山下,西河在左,潆溪在右,水,天生流向低处,然而水的起点从来就在高处。七坪寨高高在上,它只看西河的朝霞,听潆溪的浪花,喂养七坪寨的自有七坪寨的清泉。不设山门,任何一条沟都能够进得山来,但是七坪寨只在一坪,没有山门的七坪寨不设路标,走到哪一坪,就是哪一坪,七坪寨的位置是个谜语。
鸡公岭的公鸡不是七坪寨喂养,鸡公岭的公鸡却只给七坪寨报晓。大西国的皇帝就是冲着鸡公岭的鸡公来的,以为雄鸡一唱就能天下白。可是,大西国来了,不知从哪一个山口而来,从此七坪寨便不再是七坪寨了。张献忠在七坪寨修了大西国的国门,当然国门就是山门。七坪寨每一坪都砍掉树木,高插旌旗,于是鸡公岭的公鸡不再给七坪寨报晓了,天黑或者天亮,自有大西国定夺。
七坪寨再一次被发现的时候,鸡公岭的鸡公又开始报晓了。只是一个国家已经被一座山寨掩埋,这件事总有些伤感,甚至大西国的最后一声惨叫,似乎都成了七坪寨的笑话。
没有大树的七坪寨埋葬了一个国家,一个国家似乎也可以死在一个村子里。大西国的悲哀是占领七坪寨后七坪寨也不是它的国民,没有国民的国家其实可以选择自杀,可是大西国不是因自杀而死。当鸡公岭的鸡公对着七坪寨又啼叫了几百年后,七坪寨开始伤心了,他们虽然不是大西国雇佣的守墓者,可是几百年过去了,七坪寨居然没有来过一个扫墓人。
蜀北古驿道
丢失的仅仅是一条路吗?不,显然不是,丢失的首先是方向!行走的目标没有了,路便失去了意义。

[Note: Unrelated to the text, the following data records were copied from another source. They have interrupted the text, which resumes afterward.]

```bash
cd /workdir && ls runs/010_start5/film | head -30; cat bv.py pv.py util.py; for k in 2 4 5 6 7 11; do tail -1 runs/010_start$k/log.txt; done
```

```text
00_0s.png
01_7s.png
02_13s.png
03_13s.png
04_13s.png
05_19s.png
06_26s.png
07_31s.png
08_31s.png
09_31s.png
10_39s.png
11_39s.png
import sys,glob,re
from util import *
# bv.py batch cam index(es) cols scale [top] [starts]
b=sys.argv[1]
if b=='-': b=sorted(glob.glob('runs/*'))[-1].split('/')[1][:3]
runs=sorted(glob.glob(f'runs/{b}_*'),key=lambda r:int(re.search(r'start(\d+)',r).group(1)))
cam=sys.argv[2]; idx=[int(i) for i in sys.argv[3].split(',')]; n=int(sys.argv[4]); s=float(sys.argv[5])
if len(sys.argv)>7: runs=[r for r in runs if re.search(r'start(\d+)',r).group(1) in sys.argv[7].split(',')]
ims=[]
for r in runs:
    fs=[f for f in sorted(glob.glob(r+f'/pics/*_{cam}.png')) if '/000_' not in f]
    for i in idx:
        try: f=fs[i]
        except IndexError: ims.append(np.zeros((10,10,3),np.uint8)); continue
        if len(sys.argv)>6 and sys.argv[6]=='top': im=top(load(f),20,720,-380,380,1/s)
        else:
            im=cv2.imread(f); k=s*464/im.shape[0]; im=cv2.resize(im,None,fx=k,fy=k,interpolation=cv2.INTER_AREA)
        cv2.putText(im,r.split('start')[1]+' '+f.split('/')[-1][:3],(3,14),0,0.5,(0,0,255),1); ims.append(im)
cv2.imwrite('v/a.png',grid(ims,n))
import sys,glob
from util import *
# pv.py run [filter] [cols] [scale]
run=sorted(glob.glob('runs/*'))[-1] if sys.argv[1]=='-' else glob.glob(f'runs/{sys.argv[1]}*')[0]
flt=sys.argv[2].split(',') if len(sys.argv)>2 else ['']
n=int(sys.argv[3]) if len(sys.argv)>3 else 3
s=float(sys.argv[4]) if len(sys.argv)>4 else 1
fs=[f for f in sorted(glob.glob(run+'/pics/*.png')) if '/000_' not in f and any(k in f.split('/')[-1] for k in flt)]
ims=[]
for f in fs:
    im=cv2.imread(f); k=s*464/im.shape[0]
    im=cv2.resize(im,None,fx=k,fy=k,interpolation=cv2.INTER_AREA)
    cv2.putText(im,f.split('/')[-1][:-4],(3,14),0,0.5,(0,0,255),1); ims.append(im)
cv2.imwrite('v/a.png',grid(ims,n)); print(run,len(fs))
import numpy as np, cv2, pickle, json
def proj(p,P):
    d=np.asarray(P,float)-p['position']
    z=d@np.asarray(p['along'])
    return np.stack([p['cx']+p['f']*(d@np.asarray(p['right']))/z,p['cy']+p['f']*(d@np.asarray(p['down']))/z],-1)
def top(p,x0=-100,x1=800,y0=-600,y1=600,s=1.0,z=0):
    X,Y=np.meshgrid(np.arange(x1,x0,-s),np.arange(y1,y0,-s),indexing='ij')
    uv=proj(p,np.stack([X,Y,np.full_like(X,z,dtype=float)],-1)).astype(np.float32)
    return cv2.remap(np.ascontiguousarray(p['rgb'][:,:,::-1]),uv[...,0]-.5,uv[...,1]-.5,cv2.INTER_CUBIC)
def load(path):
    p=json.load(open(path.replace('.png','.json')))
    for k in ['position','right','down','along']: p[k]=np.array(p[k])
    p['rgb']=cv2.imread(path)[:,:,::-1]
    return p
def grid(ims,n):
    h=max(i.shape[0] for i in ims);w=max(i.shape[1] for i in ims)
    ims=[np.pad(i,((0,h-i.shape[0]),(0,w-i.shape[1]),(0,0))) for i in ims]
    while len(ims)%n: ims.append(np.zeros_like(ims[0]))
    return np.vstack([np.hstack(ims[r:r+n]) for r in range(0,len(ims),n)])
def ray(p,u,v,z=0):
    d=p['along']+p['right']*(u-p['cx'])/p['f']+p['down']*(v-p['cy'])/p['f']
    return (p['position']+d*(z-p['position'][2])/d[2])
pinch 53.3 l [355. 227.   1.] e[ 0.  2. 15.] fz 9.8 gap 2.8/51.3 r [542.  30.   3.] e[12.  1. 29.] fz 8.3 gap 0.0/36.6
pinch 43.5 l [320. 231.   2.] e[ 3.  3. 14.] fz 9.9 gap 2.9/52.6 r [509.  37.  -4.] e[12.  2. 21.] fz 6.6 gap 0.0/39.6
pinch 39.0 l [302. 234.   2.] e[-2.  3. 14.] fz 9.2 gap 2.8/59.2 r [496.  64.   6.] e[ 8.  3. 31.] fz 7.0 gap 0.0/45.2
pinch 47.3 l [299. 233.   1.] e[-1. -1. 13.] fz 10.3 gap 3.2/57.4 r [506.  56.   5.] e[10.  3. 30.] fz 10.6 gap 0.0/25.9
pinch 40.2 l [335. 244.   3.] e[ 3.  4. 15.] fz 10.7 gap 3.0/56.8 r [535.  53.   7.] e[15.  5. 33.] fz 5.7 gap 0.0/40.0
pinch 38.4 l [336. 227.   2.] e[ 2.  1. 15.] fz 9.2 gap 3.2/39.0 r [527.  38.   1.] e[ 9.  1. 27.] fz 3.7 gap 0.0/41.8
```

蜀北,你的方向指向何方?成都,抑或绵州,汉中,或者长安,皇帝的诏书已经不需要五百里飞骑,紧急军情也不需要烽火的焦虑,成都与昆明尚且已经解甲归田,何况偏僻的蜀北,驿道的命运只能是长满蓬蒿。
遗弃就遗弃吧,风干的驿道也有风景。只要端午节门楣挂上陈艾,只要中秋日亲手烙一块月饼,路就一定还在远方,马市铺,茅草坪就不会失忆。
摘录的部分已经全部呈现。